America’s Worst U.S. President: Andrew Johnson
By Tom Morrow
Of all the U.S. Presidents in our history none would be more controversial and disrespected than Andrew Johnson.
Johnson was born Dec. 29, 1808, in Raleigh, N.C., into abject poverty. He never attended school, was apprenticed as a tailor, then ran away working in several frontier towns before settling in Greeneville, Tennessee.
Johnson was the epitome of the “self-made” man. In Greenville he went in business as a tailor, then in politics by serving as city alderman and then mayor before being elected to the Tennessee House of Representatives in 1835. In 1843, Johnson was elected to the U.S. House of Representatives where he served five two-year terms. He became Governor of Tennessee and in 1857, was elected to the U.S. Senate.
As Southern states, including Tennessee, seceded to form the Confederacy, Johnson remained loyal to the Union, the only senator from the South who did not resign his seat.
When the Civil War broke out President Abraham Lincoln appointed Johnson as military governor of Tennessee after most of the state had been retaken. In the election of 1864, as a War Democrat and Southern Unionist, Johnson was a logical choice as Lincoln’s running mate. In his re-election campaign Lincoln wanted to send a message for national unity. The Lincoln-Johnson ticket won easily, but when Johnson was sworn in as vice president in March 1865, he gave such a rambling, nonsensical speech that was so bad, afterward he secluded himself to avoid public ridicule.
Less than two months later, he became the 17th U.S. president when Lincoln was assassinated.
With the war over, Johnson favored a quick restoration of the seceded states, but his plans did not give protection to the former African-American slaves. As a result, Johnson came into conflict with the Republican-dominated Congress. Johnson and the “radical” Republicans in the Congress clashed at almost every turn. Similar to today’s political atmosphere, the impeachment process was a way of getting rid of the president.
By late January 1866, Johnson was convinced that winning a showdown with the GOP radicals was necessary to his political future – both for the South’s “Reconstruction” and for his re-election in 1868. Johnson would have preferred a showdown with Congress over legislative efforts to give citizenship to African-Americans living in the District of Columbia, but to the president’s disappointment, that measure stalled in the Senate before he could veto it.
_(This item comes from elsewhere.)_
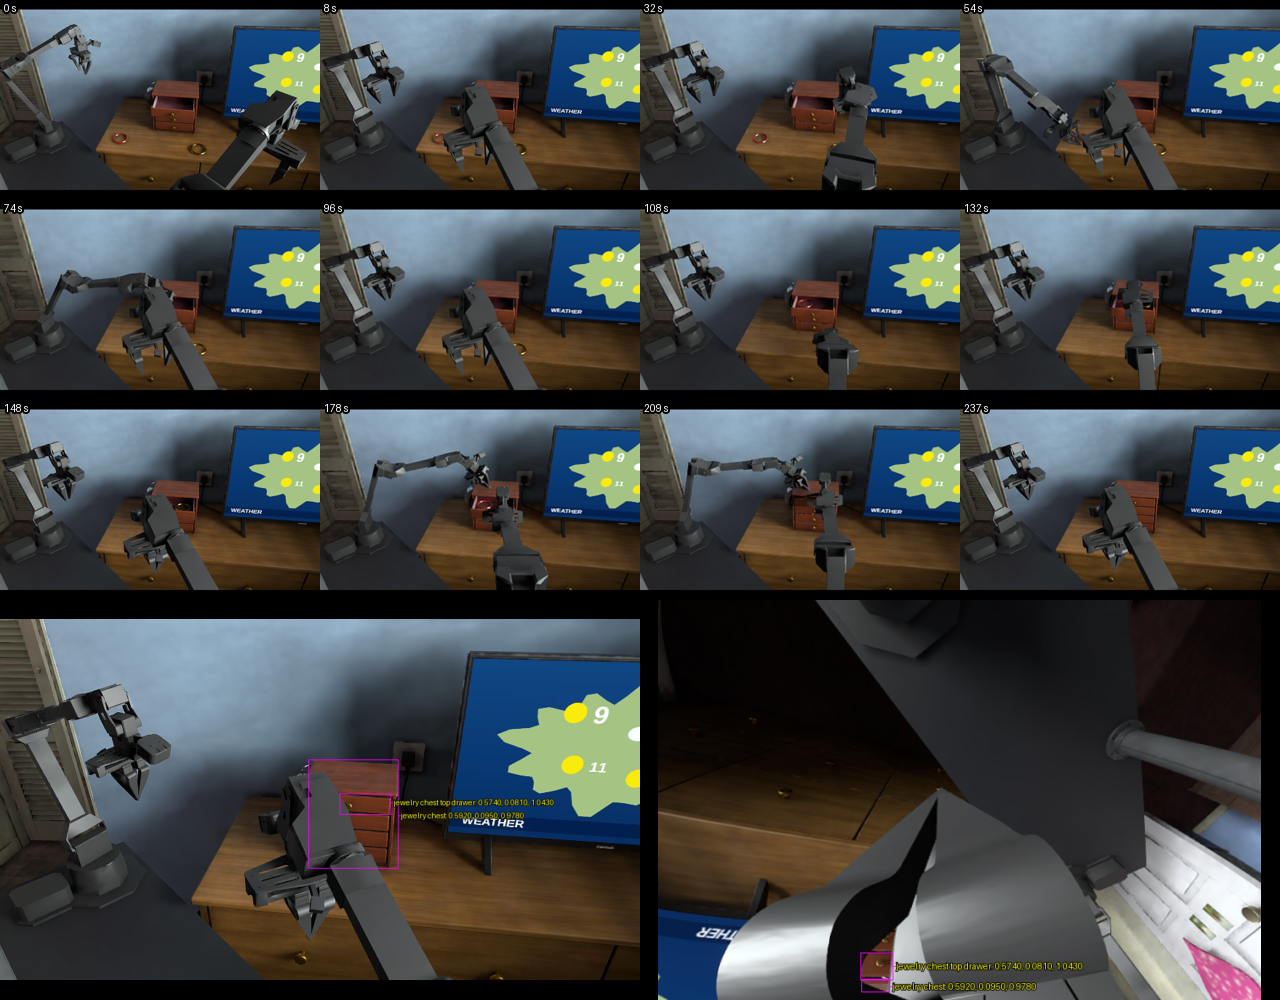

Secretary of War Edwin Stanton was known to be an able and hard-working cabinet member, but difficult to deal with. Johnson both admired but at the same time was exasperated by Stanton’s decisions regarding Reconstruction. In combination with Gen. Ulysses Grant, he worked to undermine Johnson’s Southern policy.
Congress passed the “Tenure of Office Act” restricting Johnson’s ability to fire his Cabinet members. When he tried to fire Stanton, Johnson was impeached by the House. He narrowly avoided conviction and removal from office when the Senate acquitted him by just one vote. Thirty-five senators voted “guilty” and 19 “not guilty,” falling short by a single vote of the two-thirds majority required for conviction.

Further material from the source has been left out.